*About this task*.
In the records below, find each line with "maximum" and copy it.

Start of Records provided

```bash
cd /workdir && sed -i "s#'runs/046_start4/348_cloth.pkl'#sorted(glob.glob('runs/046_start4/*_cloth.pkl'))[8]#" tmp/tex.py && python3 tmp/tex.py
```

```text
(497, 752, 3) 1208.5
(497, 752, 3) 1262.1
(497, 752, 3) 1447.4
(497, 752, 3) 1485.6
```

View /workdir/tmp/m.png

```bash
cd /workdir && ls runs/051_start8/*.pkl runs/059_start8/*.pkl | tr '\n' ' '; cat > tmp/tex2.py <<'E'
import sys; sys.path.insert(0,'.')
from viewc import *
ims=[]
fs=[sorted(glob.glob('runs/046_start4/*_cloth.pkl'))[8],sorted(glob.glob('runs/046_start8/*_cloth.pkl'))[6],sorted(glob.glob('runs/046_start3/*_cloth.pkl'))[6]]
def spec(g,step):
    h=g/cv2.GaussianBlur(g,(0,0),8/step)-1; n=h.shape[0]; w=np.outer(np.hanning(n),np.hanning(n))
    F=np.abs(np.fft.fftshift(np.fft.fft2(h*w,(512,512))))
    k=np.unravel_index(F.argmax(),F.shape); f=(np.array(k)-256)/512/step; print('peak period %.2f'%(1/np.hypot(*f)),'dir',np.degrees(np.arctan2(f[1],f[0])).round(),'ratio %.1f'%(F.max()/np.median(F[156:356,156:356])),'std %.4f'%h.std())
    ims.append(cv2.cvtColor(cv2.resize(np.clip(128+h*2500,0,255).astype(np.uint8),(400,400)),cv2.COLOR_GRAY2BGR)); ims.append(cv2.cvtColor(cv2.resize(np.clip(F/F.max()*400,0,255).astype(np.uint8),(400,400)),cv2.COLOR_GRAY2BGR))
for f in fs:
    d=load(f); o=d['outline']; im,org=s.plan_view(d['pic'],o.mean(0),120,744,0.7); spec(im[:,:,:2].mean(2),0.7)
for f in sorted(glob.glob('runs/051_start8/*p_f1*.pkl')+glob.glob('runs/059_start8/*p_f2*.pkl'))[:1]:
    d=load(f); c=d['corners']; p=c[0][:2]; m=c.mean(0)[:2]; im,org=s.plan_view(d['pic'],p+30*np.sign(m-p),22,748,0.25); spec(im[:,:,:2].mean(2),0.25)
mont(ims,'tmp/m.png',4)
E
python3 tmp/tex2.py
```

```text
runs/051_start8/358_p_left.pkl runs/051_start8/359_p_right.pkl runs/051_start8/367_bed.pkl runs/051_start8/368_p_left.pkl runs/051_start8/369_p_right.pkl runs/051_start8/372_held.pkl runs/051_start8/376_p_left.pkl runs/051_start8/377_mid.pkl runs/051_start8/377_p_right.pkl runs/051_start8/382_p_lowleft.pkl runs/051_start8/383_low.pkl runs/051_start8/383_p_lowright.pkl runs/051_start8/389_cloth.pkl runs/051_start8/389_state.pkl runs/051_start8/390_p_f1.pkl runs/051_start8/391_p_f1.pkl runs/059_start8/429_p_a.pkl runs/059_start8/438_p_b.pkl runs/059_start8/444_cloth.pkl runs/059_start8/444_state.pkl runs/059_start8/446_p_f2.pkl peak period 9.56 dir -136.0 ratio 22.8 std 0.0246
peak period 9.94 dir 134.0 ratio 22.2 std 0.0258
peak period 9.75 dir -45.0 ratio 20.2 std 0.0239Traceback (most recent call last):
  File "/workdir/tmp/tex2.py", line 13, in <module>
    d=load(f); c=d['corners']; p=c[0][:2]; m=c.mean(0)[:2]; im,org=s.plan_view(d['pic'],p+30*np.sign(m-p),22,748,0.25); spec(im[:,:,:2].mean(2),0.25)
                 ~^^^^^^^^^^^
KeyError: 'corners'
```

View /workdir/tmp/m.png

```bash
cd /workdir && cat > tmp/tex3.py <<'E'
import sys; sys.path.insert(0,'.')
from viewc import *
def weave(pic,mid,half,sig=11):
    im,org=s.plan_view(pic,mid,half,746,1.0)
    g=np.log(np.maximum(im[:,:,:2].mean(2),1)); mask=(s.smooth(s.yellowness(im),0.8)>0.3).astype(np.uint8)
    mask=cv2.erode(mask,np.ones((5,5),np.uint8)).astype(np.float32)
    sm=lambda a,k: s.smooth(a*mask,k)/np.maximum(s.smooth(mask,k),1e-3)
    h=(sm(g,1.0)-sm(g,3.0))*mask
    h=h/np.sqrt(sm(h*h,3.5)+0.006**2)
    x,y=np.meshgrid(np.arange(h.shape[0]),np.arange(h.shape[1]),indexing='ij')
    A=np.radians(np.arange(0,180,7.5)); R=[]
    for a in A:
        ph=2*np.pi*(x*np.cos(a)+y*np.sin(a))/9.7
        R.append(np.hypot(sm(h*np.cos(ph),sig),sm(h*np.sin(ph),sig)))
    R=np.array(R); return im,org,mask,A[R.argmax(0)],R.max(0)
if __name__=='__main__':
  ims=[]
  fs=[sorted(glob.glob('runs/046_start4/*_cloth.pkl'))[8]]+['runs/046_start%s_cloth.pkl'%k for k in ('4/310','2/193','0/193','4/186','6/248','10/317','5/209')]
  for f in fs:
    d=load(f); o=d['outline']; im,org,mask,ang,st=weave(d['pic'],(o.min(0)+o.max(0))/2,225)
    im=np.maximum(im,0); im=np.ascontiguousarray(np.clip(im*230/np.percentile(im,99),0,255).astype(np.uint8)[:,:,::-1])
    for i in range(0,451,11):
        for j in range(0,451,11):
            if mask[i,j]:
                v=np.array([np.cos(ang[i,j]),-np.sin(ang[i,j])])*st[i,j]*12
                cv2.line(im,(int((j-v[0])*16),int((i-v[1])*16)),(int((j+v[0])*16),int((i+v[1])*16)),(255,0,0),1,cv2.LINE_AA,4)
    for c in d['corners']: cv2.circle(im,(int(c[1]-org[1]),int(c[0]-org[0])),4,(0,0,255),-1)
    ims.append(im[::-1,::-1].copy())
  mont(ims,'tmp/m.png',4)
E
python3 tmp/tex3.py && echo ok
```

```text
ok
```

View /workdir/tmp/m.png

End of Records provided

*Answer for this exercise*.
    g=np.log(np.maximum(im[:,:,:2].mean(2),1)); mask=(s.smooth(s.yellowness(im),0.8)>0.3).astype(np.uint8)
    sm=lambda a,k: s.smooth(a*mask,k)/np.maximum(s.smooth(mask,k),1e-3)
    im=np.maximum(im,0); im=np.ascontiguousarray(np.clip(im*230/np.percentile(im,99),0,255).astype(np.uint8)[:,:,::-1])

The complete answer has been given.